Why Should You Try To Survive A Zombie Apocalypse?

Most zombie stories are about the fight for survival in a world filled with the undead, but suppose a zombie apocalypse were ever to happen, should you try to survive, or should you just give in and let the walking dead win? If you were to look at the situation logically, you’d see that you’d be vastly out-numbered by a terrifying, and, some might say, unbeatable foe, and you would know there’s no way you could win. If that were the case, you might as well give up there and then. After all, struggling to survive would only be delaying the inevitable, and possibly making it an awful lot more painful and frightening into the bargain.


However, that’s only what logic says, and, despite what you might think, we humans are far from logical creatures. Instead, we are hard-wired to keep ourselves alive for as long as possible, regardless of the odds we’re facing or the chances that we might not succeed. As long as we think there is even a sliver of light at the end of the tunnel, we’ll carry on, and it is this innate instinct that will push us on and keep us going, even on the darkest days of a zombie apocalypse.
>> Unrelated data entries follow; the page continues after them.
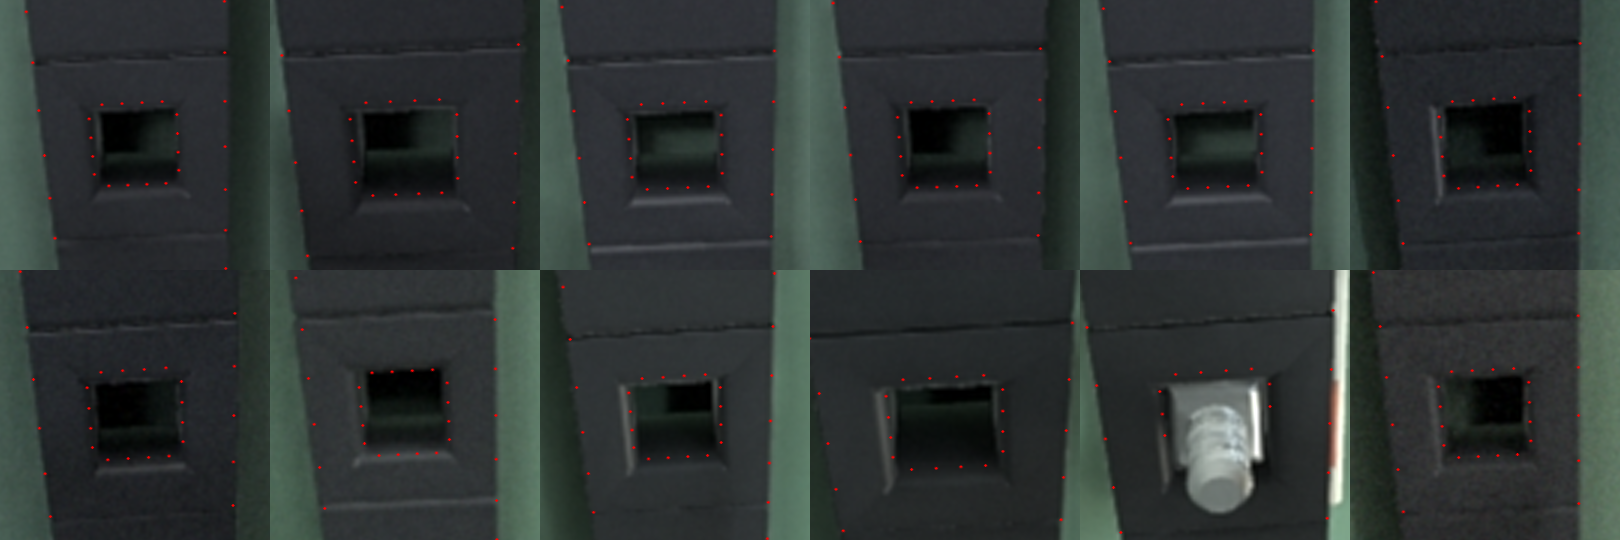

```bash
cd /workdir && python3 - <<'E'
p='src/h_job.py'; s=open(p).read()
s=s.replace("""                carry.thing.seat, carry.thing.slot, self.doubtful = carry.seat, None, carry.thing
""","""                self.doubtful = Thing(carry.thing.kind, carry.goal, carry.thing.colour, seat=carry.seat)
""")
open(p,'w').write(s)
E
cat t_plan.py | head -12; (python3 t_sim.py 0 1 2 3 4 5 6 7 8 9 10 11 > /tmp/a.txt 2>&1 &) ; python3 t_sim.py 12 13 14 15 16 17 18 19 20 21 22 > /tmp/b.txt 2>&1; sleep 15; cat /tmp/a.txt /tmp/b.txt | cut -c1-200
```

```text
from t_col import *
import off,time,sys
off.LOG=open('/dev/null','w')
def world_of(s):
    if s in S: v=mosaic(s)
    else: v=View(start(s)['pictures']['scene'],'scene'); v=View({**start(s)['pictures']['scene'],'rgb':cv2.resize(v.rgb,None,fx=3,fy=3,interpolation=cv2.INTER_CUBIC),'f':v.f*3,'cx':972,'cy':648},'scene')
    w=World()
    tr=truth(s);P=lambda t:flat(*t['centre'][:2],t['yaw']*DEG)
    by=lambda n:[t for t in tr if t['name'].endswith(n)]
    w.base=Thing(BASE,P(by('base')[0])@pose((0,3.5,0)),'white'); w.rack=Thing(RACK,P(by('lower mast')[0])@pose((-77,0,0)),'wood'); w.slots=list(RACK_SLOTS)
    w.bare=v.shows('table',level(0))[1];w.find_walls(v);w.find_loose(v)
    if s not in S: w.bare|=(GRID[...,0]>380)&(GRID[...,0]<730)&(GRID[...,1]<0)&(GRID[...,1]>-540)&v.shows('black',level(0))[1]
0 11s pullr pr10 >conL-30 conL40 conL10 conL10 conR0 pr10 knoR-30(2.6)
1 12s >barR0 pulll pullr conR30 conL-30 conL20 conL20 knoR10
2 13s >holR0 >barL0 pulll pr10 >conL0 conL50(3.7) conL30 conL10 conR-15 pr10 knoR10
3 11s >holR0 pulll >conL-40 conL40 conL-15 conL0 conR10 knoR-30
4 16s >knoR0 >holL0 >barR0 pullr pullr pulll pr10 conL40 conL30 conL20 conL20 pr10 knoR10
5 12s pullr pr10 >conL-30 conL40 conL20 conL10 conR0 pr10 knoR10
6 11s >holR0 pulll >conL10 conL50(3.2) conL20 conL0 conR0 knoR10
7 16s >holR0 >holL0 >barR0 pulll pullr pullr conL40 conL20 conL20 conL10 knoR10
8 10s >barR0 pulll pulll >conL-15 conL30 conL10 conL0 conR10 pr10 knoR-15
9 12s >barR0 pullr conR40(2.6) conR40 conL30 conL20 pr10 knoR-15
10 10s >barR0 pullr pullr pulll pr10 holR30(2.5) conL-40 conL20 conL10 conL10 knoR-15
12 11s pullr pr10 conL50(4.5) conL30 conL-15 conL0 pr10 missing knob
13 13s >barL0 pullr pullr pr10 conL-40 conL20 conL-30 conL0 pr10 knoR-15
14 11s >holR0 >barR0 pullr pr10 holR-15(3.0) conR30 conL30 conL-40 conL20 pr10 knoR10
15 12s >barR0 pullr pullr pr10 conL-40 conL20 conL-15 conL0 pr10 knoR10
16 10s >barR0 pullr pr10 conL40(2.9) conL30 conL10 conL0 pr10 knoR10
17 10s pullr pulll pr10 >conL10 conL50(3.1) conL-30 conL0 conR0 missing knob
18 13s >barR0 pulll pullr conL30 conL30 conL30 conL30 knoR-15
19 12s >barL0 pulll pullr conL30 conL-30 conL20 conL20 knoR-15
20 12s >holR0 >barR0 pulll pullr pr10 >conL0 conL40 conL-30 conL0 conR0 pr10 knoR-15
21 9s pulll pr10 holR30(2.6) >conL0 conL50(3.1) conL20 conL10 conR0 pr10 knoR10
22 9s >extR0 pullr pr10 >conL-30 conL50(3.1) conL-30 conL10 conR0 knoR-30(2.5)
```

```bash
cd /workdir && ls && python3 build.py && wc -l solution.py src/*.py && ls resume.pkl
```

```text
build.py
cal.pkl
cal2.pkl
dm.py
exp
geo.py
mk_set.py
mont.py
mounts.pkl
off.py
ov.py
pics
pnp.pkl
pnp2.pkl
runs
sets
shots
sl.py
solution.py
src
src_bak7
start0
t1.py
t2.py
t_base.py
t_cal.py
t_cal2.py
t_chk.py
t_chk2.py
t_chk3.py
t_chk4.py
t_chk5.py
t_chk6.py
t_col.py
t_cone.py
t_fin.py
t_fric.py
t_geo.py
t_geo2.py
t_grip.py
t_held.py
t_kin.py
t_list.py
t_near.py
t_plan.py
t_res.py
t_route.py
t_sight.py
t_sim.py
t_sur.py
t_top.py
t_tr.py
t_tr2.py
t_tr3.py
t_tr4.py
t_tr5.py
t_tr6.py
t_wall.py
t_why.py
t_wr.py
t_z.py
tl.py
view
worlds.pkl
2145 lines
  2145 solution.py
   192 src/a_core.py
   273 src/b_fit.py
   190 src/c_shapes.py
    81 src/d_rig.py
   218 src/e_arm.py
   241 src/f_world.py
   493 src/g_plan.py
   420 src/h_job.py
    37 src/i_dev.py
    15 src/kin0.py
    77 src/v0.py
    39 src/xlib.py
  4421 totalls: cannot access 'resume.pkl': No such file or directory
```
I think this is a quality which we can all relate to, and I think this is one of the reasons that we find post-apocalyptic literature so appealing. We can empathise with the characters as they do all they can to keep themselves alive; and we can think about whether we’d have done the same, or whether we’d have done it differently when faced with the same situation.


Of course, there’s another innate instinct which most of us have, and this can cause a conflict with the drive to survive, no matter what. This is our natural inclination not to harm those we know and love. And, again, this conflict is part of the attraction of post-apocalyptic stories. We can be shocked when someone choses their own life over that of another, even when it means condemning them to certain death; or we can think someone stupid for risking their own life to save someone we might deem less worthy. We can also recognise when a character makes the ultimate sacrifice for the benefit of the group, and while we would wish that we would do the same if faced with the same situation, we shift uncomfortably in our seats, knowing that in reality, most of us would put our own survival first and this would stop us doing anything so heroic and altruistic.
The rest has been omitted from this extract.